Experimenter presents Between Repetition & Reticence, an exhibition by Abhishek Hazra that posits itself in a crevice formed between the relationship of dissent, class, legacies of a graded vertical society and cultural history viewed through a lens constructed by the artist’s multidimensional practice. Using language, research text, historical scientific documents, musical notations, sonic experiments and spoken word, Hazra creates an environment ensconced by multiple channel video and aural experiences.
The nodal axis of Between Repetition & Reticence revolves around the famed astrophysicist and Banglaphone public intellectual Meghnad Saha (1893-1956). The work approaches Saha’s oeuvre as an entry point into a fragmented and highly self-reflexive exploration of the silences and disavowals in Bengali cultural history. Distinguished by his passionate involvement in the intersections between science and culture, Meghnad Saha remains a key figure in the twentieth-century history of science and technology in South Asia. However, a critical appreciation of his political salience has been missing from the standard narrative. Hazra borrows from a range of North Atlantic, South Asian and Bengali sources of popular culture, exploring complex connections between scientific enquiries and ideological differences in the backdrop of Saha’s unique interventions in science and politics.
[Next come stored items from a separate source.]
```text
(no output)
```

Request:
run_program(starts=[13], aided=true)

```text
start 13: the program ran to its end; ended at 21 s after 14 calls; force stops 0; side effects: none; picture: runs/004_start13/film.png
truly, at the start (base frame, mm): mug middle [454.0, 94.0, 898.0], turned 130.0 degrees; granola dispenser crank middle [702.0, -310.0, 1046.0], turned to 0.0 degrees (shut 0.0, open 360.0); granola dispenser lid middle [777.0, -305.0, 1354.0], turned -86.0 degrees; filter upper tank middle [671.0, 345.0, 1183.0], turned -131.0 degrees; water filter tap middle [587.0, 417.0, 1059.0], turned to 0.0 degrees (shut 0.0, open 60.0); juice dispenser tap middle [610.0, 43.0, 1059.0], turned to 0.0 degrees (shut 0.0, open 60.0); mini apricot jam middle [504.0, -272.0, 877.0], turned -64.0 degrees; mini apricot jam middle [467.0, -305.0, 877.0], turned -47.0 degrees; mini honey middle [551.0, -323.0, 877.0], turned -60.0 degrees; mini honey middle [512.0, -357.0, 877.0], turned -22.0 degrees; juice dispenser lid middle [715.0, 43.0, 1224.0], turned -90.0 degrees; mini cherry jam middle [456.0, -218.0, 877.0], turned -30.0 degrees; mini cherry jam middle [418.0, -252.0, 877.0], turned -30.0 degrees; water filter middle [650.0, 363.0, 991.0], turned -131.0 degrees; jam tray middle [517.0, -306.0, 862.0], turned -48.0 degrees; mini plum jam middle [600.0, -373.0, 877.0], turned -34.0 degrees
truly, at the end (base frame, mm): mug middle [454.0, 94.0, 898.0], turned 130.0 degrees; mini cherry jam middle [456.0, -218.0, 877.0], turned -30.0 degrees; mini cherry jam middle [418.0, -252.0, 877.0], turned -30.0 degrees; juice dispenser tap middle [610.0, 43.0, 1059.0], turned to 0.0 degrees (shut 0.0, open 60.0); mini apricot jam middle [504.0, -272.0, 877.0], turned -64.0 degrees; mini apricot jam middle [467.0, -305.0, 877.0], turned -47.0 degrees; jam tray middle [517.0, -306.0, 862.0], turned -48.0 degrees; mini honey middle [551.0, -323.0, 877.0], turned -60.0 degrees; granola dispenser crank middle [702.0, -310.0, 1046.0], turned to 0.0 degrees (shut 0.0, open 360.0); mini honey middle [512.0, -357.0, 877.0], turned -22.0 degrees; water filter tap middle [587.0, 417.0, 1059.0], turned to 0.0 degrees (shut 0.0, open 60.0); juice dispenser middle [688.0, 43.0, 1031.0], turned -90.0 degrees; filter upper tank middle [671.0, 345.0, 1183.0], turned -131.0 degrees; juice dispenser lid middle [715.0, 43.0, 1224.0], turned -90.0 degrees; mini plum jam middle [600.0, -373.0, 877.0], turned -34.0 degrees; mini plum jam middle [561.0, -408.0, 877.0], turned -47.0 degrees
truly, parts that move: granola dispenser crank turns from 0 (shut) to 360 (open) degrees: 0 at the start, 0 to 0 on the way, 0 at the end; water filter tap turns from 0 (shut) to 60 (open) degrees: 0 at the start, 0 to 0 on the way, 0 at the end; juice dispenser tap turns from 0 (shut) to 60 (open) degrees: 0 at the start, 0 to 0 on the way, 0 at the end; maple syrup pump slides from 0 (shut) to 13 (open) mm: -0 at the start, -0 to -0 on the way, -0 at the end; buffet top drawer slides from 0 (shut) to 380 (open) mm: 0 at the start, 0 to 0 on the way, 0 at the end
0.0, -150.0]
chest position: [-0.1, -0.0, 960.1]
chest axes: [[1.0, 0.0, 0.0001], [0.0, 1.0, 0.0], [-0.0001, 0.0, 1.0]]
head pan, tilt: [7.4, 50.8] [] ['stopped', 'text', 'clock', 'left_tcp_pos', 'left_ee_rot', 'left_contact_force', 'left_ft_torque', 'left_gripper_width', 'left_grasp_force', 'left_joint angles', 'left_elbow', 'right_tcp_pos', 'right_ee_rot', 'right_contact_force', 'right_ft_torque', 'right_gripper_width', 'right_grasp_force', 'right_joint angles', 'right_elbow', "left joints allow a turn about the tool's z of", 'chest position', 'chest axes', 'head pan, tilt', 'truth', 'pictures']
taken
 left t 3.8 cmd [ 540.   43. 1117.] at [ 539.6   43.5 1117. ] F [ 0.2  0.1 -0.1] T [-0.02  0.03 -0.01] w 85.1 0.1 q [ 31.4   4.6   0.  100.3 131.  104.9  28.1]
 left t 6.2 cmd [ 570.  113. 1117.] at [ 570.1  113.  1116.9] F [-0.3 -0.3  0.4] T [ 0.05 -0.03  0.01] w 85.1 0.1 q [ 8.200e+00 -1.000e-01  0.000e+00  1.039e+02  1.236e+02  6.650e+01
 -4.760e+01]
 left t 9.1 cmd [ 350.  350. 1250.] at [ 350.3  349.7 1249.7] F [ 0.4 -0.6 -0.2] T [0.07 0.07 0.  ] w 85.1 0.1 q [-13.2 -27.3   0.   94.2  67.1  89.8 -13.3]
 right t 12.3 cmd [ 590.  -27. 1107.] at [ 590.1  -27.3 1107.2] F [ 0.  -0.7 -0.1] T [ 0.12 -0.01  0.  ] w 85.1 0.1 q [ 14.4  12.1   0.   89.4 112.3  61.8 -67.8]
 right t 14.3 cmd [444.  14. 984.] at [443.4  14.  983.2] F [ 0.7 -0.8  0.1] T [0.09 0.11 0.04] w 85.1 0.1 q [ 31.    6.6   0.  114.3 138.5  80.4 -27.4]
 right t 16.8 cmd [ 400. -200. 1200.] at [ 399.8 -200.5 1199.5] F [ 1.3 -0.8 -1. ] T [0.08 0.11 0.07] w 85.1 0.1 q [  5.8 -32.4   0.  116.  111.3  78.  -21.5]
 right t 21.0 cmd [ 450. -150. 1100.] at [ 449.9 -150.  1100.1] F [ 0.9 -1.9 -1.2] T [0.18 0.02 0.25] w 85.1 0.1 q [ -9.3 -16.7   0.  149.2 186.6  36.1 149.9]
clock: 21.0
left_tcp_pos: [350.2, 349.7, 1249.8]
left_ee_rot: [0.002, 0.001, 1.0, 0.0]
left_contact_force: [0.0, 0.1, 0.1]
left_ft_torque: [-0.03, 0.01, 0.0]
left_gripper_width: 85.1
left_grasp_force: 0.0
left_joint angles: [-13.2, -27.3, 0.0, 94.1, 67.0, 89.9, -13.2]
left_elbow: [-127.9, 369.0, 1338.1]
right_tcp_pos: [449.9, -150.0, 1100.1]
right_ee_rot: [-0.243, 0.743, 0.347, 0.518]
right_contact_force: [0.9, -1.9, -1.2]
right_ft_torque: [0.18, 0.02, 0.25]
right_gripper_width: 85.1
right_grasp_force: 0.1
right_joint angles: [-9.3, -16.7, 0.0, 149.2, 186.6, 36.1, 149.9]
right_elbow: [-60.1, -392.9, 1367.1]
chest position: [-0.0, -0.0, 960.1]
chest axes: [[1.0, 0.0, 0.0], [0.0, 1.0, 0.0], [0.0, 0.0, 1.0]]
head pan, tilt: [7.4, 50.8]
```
The exhibition confronts the viewer with several simultaneous visual and aural experiences immediately upon entry into the gallery. Using the depression central to the space, is Lapping Up, a video installed low on a screen, whose sound is culled from, amongst other things, statistical data on unemployment, foregrounding a large projection, Vidyut-Chaumbakiya (In Seven Sections). The term VidyutChaumbakiya translates to electromagnetism, an area of fundamental importance for Saha’s scientific work. Working as a fulcrum to the entire show, this video includes a lecture-performance along with references to nuclear physics, western and eastern classical music, art-house cinema and Marxism amongst a host of other signposts, compelling the viewer to re-imagine several seemingly naturalised certainties. The work nudges numerous tipping points, notable amongst them — a moment when the projection screens the section titled “Fraud Weds Fraternity”.
At the other end of the gallery, Bornalimiti (In Five Sections) serves as a preface to VidyutChaumbakiya and introduces Hazra’s sense of repetition and reticence to the show. Bornalimiti traces the longer arc of Saha’s dissenting sensibilities and argues that the full significance of Saha’s insistence on a democratic ethos in the fields of higher education and research hasn’t yet been fully comprehended. To some viewers, the use of double circular shapes to layer the video may resemble the viewing scopes typical of many scientific apparatus. To others, it might appear as a tool for patterns and repetition. The work critiques the strange logic that insists on separating Saha’s scientific and nation-building work from his more directly political work, such as his interventions in the Indian Parliament or his involvement with the contested question of post-Partition refugee settlement. Through music and filmic collages with archival footages of dammed rivers, Bornalimiti stages Saha’s contributions to river valley projects as the site to explore the tensions between the analytical categories of caste and class. In the process, we witness an allusive conversation between Saha and Rabindranath Tagore, the poet-visionary and a co-resident of Saha’s deltaic land, as well as with Saha’s almost nearcontemporary — the political philosopher and radical constitutional theorist (1891–1956) Dr. B.R. Ambedkar.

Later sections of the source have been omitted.